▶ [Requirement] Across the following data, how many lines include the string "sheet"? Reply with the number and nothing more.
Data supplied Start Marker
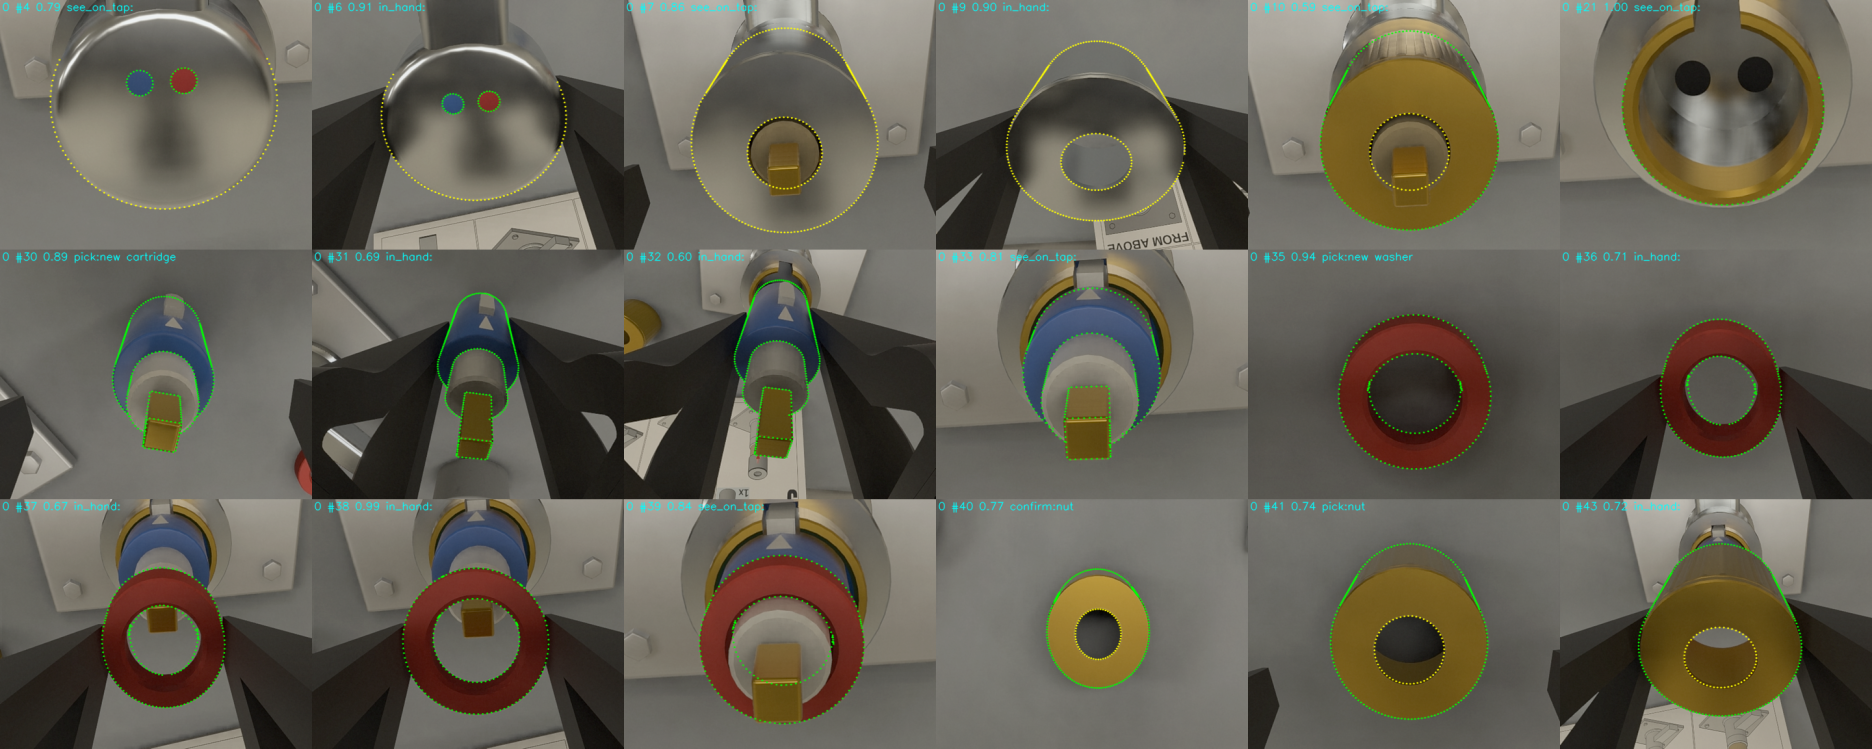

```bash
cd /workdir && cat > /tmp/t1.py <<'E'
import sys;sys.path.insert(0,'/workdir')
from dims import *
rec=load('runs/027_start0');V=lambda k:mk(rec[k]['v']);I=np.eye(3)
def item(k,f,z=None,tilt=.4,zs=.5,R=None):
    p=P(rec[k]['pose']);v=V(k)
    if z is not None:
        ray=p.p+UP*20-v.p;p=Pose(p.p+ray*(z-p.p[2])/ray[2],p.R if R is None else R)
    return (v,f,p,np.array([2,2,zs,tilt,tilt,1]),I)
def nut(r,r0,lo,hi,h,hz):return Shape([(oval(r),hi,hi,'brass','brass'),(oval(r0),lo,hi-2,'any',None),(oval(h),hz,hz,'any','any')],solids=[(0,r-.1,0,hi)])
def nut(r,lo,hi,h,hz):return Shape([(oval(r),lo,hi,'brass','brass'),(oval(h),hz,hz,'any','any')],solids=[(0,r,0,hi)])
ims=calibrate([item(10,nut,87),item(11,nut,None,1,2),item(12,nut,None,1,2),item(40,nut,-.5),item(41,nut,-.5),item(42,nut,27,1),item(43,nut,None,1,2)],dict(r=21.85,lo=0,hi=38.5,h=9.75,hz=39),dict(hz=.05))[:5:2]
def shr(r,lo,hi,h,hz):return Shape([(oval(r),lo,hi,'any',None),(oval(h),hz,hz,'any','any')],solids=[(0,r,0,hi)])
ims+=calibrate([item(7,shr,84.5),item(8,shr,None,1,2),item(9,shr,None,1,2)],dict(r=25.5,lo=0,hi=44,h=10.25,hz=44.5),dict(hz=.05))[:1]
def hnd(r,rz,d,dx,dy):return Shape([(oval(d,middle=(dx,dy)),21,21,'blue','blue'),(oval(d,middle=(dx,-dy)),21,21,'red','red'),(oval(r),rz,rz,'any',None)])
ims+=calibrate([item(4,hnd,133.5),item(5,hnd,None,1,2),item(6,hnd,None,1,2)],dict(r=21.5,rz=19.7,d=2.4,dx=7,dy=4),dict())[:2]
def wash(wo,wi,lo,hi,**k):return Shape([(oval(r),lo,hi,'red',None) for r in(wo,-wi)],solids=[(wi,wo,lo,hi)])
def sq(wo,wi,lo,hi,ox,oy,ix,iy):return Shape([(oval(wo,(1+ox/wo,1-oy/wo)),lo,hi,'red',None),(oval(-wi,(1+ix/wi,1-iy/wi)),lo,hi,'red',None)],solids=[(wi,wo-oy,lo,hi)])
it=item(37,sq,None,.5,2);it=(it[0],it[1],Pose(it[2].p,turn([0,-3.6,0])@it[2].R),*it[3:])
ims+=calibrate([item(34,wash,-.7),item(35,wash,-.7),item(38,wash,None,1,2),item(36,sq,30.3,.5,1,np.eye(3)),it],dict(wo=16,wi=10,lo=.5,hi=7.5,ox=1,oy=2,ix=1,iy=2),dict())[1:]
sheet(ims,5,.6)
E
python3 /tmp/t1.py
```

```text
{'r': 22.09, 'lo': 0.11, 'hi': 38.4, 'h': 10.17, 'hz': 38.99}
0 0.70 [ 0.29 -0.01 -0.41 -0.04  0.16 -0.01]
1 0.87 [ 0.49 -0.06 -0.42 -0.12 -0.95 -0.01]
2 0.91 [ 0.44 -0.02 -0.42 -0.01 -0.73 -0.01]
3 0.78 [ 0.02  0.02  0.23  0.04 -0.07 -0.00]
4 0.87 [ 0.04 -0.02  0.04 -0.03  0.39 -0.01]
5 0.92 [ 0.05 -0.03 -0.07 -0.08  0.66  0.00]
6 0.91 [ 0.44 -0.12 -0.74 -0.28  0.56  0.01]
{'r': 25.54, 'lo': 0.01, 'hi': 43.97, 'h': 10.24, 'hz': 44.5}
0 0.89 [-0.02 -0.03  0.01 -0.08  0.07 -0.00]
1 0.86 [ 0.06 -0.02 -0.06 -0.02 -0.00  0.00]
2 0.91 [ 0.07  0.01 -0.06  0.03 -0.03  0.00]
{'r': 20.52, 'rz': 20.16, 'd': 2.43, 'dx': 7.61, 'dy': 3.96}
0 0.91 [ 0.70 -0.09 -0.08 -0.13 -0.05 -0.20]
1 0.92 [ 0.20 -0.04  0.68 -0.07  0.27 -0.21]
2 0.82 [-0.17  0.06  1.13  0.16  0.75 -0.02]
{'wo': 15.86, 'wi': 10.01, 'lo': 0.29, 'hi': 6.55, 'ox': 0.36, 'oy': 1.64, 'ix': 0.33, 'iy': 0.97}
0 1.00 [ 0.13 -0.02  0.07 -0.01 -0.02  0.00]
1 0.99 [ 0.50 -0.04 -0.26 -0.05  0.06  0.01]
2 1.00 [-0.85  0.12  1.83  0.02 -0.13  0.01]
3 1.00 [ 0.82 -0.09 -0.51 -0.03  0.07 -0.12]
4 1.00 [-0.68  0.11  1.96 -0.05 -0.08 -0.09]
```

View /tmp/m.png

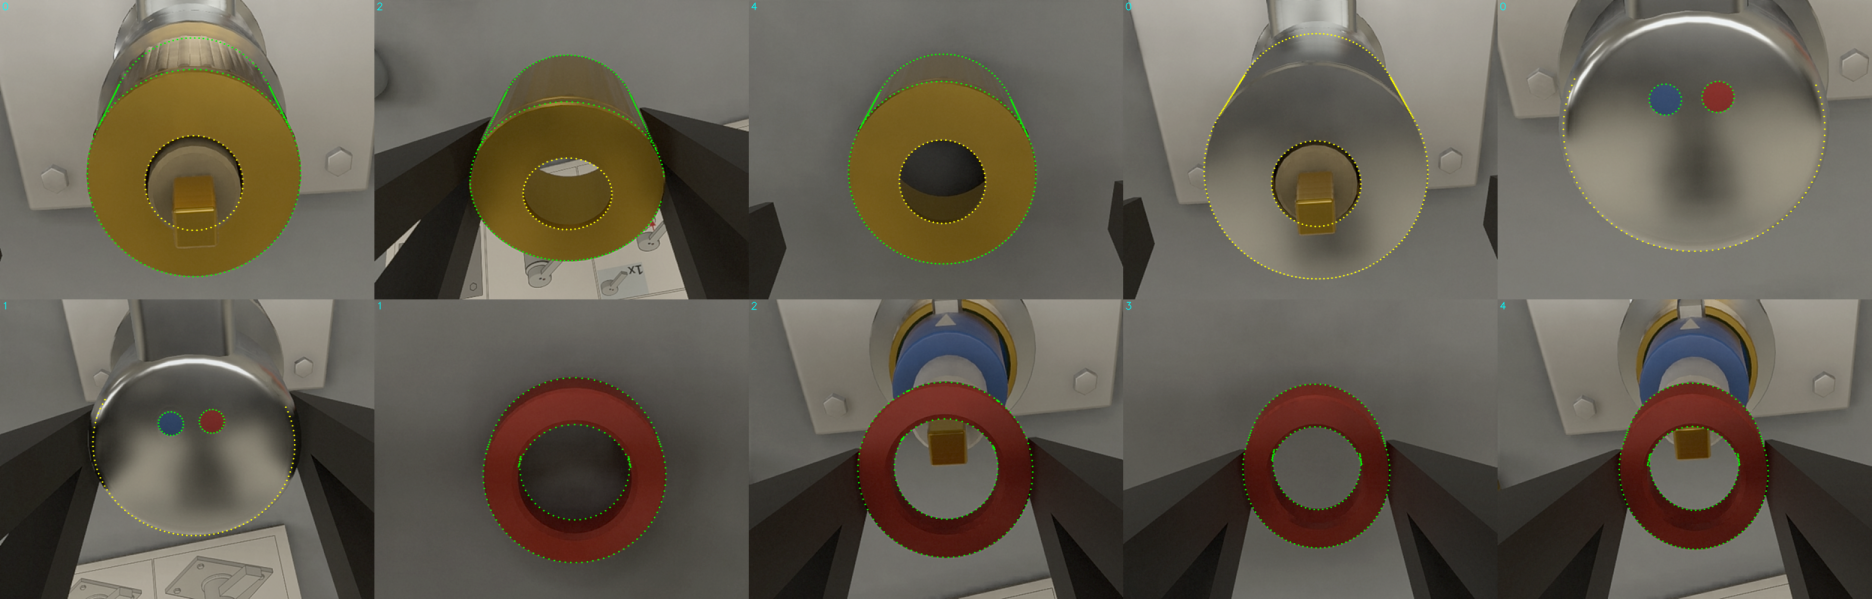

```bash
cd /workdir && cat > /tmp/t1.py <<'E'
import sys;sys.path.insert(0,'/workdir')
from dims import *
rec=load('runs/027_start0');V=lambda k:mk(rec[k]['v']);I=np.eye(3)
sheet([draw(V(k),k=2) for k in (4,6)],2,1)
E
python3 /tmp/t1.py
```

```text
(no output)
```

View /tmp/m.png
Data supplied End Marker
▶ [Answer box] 2